One of Poetry’s “killer” features is the poetry add
subcommand, which can be used to add dependencies to Poetry’s custom pyproject.toml
sections. From Poetry’s docs:
Adding a few dependencies at once:
poetry add requests pendulum
Adding dependencies, with constraints:
# Allow >=2.0.5, <3.0.0 versions
poetry add pendulum@^2.0.5
# Allow >=2.0.5, <2.1.0 versions
poetry add pendulum@~2.0.5
# Allow >=2.0.5 versions, without upper bound
poetry add "pendulum>=2.0.5"
# Allow only 2.0.5 version
poetry add pendulum==2.0.5
(Similar art exists in the form of cargo add
for Rust and npm install
/npm save
for Node.)
Many developers find the experience of adding dependencies via the CLI more pleasant and less error-prone, and having a CLI allows the associated tooling to (optionally) do other opinionated things, like keep the dependency list sorted.

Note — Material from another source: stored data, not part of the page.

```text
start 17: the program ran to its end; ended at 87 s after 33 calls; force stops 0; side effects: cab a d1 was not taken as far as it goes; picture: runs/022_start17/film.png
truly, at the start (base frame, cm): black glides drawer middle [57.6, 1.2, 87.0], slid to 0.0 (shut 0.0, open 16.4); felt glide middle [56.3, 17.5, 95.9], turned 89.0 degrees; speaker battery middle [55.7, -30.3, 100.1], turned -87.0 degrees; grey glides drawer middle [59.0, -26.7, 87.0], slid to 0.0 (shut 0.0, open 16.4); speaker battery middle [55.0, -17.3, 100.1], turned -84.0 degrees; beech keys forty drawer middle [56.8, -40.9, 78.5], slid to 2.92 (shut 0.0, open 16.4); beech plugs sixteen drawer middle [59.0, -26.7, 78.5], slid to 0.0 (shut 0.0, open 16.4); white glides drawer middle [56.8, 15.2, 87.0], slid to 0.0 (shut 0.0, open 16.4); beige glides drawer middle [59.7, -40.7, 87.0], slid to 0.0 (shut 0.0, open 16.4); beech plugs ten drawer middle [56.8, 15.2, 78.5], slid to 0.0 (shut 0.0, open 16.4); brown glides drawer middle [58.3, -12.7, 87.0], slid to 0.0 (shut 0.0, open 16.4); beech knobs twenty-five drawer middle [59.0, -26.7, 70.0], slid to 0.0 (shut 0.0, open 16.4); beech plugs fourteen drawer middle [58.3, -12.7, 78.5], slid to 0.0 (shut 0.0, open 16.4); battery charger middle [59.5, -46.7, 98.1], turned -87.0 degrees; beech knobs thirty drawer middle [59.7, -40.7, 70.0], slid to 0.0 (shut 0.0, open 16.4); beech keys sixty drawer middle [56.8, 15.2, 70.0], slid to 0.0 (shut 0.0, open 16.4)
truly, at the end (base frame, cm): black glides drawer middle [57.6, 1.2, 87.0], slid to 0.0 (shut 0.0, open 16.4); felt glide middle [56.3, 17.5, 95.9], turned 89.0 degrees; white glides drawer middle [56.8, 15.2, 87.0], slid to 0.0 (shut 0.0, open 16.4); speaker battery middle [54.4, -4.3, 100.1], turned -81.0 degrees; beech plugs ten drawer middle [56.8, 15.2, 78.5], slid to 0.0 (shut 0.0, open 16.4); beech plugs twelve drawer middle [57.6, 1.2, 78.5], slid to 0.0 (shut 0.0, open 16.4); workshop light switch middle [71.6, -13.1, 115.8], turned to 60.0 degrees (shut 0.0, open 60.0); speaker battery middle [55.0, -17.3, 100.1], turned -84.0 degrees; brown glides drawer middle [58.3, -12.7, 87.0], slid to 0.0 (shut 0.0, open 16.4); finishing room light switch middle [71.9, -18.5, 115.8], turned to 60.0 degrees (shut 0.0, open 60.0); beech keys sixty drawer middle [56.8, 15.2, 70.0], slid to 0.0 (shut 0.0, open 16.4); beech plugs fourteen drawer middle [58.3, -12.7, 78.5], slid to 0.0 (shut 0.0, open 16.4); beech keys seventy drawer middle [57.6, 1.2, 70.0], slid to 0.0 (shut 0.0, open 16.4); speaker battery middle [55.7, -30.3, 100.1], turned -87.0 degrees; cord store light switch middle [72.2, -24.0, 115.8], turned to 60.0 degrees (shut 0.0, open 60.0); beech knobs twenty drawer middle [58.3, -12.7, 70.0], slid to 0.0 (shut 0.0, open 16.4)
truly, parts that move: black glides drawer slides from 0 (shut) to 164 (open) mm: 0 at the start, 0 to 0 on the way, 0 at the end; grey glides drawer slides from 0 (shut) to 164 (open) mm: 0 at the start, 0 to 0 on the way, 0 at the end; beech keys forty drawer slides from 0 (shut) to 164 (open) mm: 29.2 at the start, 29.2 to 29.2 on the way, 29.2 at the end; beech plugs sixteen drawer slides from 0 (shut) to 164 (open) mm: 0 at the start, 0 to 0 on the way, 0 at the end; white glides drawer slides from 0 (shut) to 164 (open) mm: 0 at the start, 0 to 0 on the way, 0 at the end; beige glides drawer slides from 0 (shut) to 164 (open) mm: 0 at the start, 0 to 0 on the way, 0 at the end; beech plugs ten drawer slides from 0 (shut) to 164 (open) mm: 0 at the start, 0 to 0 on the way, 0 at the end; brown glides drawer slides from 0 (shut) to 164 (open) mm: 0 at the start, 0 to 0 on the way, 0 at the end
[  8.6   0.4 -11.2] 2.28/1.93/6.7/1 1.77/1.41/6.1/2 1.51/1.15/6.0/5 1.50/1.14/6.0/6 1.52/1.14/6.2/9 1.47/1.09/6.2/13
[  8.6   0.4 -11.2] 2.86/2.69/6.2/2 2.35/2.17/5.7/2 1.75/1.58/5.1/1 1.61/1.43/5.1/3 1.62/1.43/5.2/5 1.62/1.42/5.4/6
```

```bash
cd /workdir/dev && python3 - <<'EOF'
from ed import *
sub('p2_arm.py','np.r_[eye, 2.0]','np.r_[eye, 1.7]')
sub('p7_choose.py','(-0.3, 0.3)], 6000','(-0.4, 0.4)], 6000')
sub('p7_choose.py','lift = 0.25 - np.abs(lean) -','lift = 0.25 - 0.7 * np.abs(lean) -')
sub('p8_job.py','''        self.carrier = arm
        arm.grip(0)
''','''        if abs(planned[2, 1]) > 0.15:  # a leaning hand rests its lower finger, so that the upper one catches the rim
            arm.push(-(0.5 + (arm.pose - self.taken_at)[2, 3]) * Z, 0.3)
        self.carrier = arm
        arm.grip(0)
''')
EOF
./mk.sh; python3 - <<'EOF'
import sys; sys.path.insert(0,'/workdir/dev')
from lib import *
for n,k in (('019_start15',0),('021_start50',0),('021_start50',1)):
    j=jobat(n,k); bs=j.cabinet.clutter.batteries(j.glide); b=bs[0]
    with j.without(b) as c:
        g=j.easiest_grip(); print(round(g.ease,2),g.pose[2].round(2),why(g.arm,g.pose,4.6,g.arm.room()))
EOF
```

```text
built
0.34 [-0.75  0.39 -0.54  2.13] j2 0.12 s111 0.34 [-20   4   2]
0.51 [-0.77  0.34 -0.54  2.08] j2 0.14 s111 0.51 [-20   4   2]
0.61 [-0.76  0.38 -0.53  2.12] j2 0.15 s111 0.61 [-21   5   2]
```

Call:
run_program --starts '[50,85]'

So, this got me thinking: does it make sense to offer similar functionality for standard PEP 621 metadata, specifically the project.dependencies
and project.optional-dependencies
fields?
Here’s a rough sketch of what a CLI for that could look like (pep621tool
being a placeholder):
$ # adds requests to project.dependencies, no pin
$ pep621tool add requests
$ # adds example to project.dependencies, pinned to 1.2.3
$ pep621tool add example==1.2.3
$ # uses normal extras syntax as well
$ pep621tool add example[dev]==1.2.3
$ # adds build to `project.optional-dependencies.dev`
$ pep621tool add build --extra dev
$ # standalone sorting, or sorting while adding
$ pep621tool sort
$ pep621tool add --sort requests
As of writing, the technical aspects of this should be feasible: PEP 621 itself is accepted and is being increasingly adopted, and packages like tomlkit
offer TOML modification with edit points (i.e., comments and user formatting).
I’m curious to hear what people think of this! One significant reservation I have around this is contributing to the “toolbag” problem that Python packaging already has by adding yet another distinct tool for package development. Given that, I’m interested to hear thoughts on whether it makes sense to add this to an existing frontend tool.